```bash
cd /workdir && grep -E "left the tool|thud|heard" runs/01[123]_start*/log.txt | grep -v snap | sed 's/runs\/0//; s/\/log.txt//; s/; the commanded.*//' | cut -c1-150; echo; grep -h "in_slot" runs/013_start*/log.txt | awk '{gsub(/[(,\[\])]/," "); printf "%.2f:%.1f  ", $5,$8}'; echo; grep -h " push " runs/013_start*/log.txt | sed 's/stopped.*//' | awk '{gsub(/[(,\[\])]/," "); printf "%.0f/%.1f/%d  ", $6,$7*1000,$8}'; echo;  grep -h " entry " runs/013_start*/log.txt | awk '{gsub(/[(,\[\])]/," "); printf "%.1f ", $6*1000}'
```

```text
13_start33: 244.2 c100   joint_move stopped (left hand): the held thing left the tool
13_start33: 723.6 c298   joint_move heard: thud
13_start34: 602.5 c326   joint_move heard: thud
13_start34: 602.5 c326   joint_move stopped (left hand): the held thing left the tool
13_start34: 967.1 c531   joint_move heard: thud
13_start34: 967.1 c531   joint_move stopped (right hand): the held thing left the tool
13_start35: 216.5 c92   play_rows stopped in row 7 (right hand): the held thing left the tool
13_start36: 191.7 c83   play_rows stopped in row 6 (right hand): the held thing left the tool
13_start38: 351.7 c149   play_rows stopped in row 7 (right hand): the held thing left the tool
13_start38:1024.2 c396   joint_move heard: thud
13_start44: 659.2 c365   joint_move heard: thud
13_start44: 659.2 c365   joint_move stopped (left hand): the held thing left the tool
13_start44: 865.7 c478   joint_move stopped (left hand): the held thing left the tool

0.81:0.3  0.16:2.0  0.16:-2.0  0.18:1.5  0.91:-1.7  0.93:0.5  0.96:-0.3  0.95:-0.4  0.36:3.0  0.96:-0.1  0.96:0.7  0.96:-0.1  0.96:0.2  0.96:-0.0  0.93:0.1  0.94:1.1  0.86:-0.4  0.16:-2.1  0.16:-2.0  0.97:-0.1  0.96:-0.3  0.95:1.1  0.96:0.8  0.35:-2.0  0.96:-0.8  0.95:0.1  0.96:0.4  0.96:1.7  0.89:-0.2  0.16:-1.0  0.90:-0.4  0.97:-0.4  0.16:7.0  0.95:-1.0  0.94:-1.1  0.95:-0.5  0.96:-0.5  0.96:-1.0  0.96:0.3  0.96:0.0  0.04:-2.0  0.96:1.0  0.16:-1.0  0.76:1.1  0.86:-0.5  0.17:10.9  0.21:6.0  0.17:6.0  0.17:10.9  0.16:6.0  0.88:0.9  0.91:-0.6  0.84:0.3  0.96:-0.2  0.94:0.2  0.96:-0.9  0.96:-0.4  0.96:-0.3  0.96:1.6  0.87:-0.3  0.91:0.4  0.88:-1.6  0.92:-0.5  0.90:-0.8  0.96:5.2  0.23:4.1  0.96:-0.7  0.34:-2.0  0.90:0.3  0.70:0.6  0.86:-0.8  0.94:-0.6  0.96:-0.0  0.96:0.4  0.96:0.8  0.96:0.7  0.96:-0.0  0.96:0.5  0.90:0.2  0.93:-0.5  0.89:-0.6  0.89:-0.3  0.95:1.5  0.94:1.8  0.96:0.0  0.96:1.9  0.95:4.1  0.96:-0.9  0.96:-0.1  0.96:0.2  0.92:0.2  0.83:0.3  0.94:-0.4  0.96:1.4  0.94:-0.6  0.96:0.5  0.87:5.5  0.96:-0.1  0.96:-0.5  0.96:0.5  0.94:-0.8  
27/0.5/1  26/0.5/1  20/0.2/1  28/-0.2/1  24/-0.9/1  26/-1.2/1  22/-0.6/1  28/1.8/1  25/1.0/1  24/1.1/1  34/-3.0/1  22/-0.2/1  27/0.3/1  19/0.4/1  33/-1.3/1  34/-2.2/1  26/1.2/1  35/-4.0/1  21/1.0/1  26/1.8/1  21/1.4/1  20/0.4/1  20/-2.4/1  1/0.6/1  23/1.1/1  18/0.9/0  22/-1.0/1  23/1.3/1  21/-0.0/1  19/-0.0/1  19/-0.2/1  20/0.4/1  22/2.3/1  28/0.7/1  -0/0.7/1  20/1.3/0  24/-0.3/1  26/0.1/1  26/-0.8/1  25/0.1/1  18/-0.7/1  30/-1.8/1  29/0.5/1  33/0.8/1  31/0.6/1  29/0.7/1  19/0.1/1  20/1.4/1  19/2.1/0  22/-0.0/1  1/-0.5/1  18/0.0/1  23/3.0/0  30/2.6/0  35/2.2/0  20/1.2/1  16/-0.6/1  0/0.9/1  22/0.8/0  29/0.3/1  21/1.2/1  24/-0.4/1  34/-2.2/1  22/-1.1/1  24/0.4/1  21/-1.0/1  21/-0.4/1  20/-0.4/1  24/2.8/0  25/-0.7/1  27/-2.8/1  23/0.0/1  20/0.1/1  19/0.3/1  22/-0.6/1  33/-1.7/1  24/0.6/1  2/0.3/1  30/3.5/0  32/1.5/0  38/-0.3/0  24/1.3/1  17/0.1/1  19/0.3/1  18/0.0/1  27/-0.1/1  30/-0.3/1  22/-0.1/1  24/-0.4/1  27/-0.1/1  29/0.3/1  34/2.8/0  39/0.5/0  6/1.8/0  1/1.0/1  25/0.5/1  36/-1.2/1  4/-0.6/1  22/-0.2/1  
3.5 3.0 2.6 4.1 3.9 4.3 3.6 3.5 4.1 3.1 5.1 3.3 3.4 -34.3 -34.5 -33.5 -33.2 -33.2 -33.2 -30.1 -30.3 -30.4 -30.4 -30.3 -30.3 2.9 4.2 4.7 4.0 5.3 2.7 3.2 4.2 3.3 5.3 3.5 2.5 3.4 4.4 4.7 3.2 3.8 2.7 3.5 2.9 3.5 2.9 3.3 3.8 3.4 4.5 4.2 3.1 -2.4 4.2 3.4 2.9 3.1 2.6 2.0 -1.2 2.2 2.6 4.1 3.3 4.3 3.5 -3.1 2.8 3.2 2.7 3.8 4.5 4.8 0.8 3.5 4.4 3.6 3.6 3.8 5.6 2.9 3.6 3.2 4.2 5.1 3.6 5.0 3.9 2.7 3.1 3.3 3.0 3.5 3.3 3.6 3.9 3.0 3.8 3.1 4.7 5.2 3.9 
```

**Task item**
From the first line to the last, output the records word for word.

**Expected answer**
```bash
cd /workdir && grep -E "left the tool|thud|heard" runs/01[123]_start*/log.txt | grep -v snap | sed 's/runs\/0//; s/\/log.txt//; s/; the commanded.*//' | cut -c1-150; echo; grep -h "in_slot" runs/013_start*/log.txt | awk '{gsub(/[(,\[\])]/," "); printf "%.2f:%.1f  ", $5,$8}'; echo; grep -h " push " runs/013_start*/log.txt | sed 's/stopped.*//' | awk '{gsub(/[(,\[\])]/," "); printf "%.0f/%.1f/%d  ", $6,$7*1000,$8}'; echo;  grep -h " entry " runs/013_start*/log.txt | awk '{gsub(/[(,\[\])]/," "); printf "%.1f ", $6*1000}'
```

```text
13_start33: 244.2 c100   joint_move stopped (left hand): the held thing left the tool
13_start33: 723.6 c298   joint_move heard: thud
13_start34: 602.5 c326   joint_move heard: thud
13_start34: 602.5 c326   joint_move stopped (left hand): the held thing left the tool
13_start34: 967.1 c531   joint_move heard: thud
13_start34: 967.1 c531   joint_move stopped (right hand): the held thing left the tool
13_start35: 216.5 c92   play_rows stopped in row 7 (right hand): the held thing left the tool
13_start36: 191.7 c83   play_rows stopped in row 6 (right hand): the held thing left the tool
13_start38: 351.7 c149   play_rows stopped in row 7 (right hand): the held thing left the tool
13_start38:1024.2 c396   joint_move heard: thud
13_start44: 659.2 c365   joint_move heard: thud
13_start44: 659.2 c365   joint_move stopped (left hand): the held thing left the tool
13_start44: 865.7 c478   joint_move stopped (left hand): the held thing left the tool

0.81:0.3  0.16:2.0  0.16:-2.0  0.18:1.5  0.91:-1.7  0.93:0.5  0.96:-0.3  0.95:-0.4  0.36:3.0  0.96:-0.1  0.96:0.7  0.96:-0.1  0.96:0.2  0.96:-0.0  0.93:0.1  0.94:1.1  0.86:-0.4  0.16:-2.1  0.16:-2.0  0.97:-0.1  0.96:-0.3  0.95:1.1  0.96:0.8  0.35:-2.0  0.96:-0.8  0.95:0.1  0.96:0.4  0.96:1.7  0.89:-0.2  0.16:-1.0  0.90:-0.4  0.97:-0.4  0.16:7.0  0.95:-1.0  0.94:-1.1  0.95:-0.5  0.96:-0.5  0.96:-1.0  0.96:0.3  0.96:0.0  0.04:-2.0  0.96:1.0  0.16:-1.0  0.76:1.1  0.86:-0.5  0.17:10.9  0.21:6.0  0.17:6.0  0.17:10.9  0.16:6.0  0.88:0.9  0.91:-0.6  0.84:0.3  0.96:-0.2  0.94:0.2  0.96:-0.9  0.96:-0.4  0.96:-0.3  0.96:1.6  0.87:-0.3  0.91:0.4  0.88:-1.6  0.92:-0.5  0.90:-0.8  0.96:5.2  0.23:4.1  0.96:-0.7  0.34:-2.0  0.90:0.3  0.70:0.6  0.86:-0.8  0.94:-0.6  0.96:-0.0  0.96:0.4  0.96:0.8  0.96:0.7  0.96:-0.0  0.96:0.5  0.90:0.2  0.93:-0.5  0.89:-0.6  0.89:-0.3  0.95:1.5  0.94:1.8  0.96:0.0  0.96:1.9  0.95:4.1  0.96:-0.9  0.96:-0.1  0.96:0.2  0.92:0.2  0.83:0.3  0.94:-0.4  0.96:1.4  0.94:-0.6  0.96:0.5  0.87:5.5  0.96:-0.1  0.96:-0.5  0.96:0.5  0.94:-0.8  
27/0.5/1  26/0.5/1  20/0.2/1  28/-0.2/1  24/-0.9/1  26/-1.2/1  22/-0.6/1  28/1.8/1  25/1.0/1  24/1.1/1  34/-3.0/1  22/-0.2/1  27/0.3/1  19/0.4/1  33/-1.3/1  34/-2.2/1  26/1.2/1  35/-4.0/1  21/1.0/1  26/1.8/1  21/1.4/1  20/0.4/1  20/-2.4/1  1/0.6/1  23/1.1/1  18/0.9/0  22/-1.0/1  23/1.3/1  21/-0.0/1  19/-0.0/1  19/-0.2/1  20/0.4/1  22/2.3/1  28/0.7/1  -0/0.7/1  20/1.3/0  24/-0.3/1  26/0.1/1  26/-0.8/1  25/0.1/1  18/-0.7/1  30/-1.8/1  29/0.5/1  33/0.8/1  31/0.6/1  29/0.7/1  19/0.1/1  20/1.4/1  19/2.1/0  22/-0.0/1  1/-0.5/1  18/0.0/1  23/3.0/0  30/2.6/0  35/2.2/0  20/1.2/1  16/-0.6/1  0/0.9/1  22/0.8/0  29/0.3/1  21/1.2/1  24/-0.4/1  34/-2.2/1  22/-1.1/1  24/0.4/1  21/-1.0/1  21/-0.4/1  20/-0.4/1  24/2.8/0  25/-0.7/1  27/-2.8/1  23/0.0/1  20/0.1/1  19/0.3/1  22/-0.6/1  33/-1.7/1  24/0.6/1  2/0.3/1  30/3.5/0  32/1.5/0  38/-0.3/0  24/1.3/1  17/0.1/1  19/0.3/1  18/0.0/1  27/-0.1/1  30/-0.3/1  22/-0.1/1  24/-0.4/1  27/-0.1/1  29/0.3/1  34/2.8/0  39/0.5/0  6/1.8/0  1/1.0/1  25/0.5/1  36/-1.2/1  4/-0.6/1  22/-0.2/1  
3.5 3.0 2.6 4.1 3.9 4.3 3.6 3.5 4.1 3.1 5.1 3.3 3.4 -34.3 -34.5 -33.5 -33.2 -33.2 -33.2 -30.1 -30.3 -30.4 -30.4 -30.3 -30.3 2.9 4.2 4.7 4.0 5.3 2.7 3.2 4.2 3.3 5.3 3.5 2.5 3.4 4.4 4.7 3.2 3.8 2.7 3.5 2.9 3.5 2.9 3.3 3.8 3.4 4.5 4.2 3.1 -2.4 4.2 3.4 2.9 3.1 2.6 2.0 -1.2 2.2 2.6 4.1 3.3 4.3 3.5 -3.1 2.8 3.2 2.7 3.8 4.5 4.8 0.8 3.5 4.4 3.6 3.6 3.8 5.6 2.9 3.6 3.2 4.2 5.1 3.6 5.0 3.9 2.7 3.1 3.3 3.0 3.5 3.3 3.6 3.9 3.0 3.8 3.1 4.7 5.2 3.9 
```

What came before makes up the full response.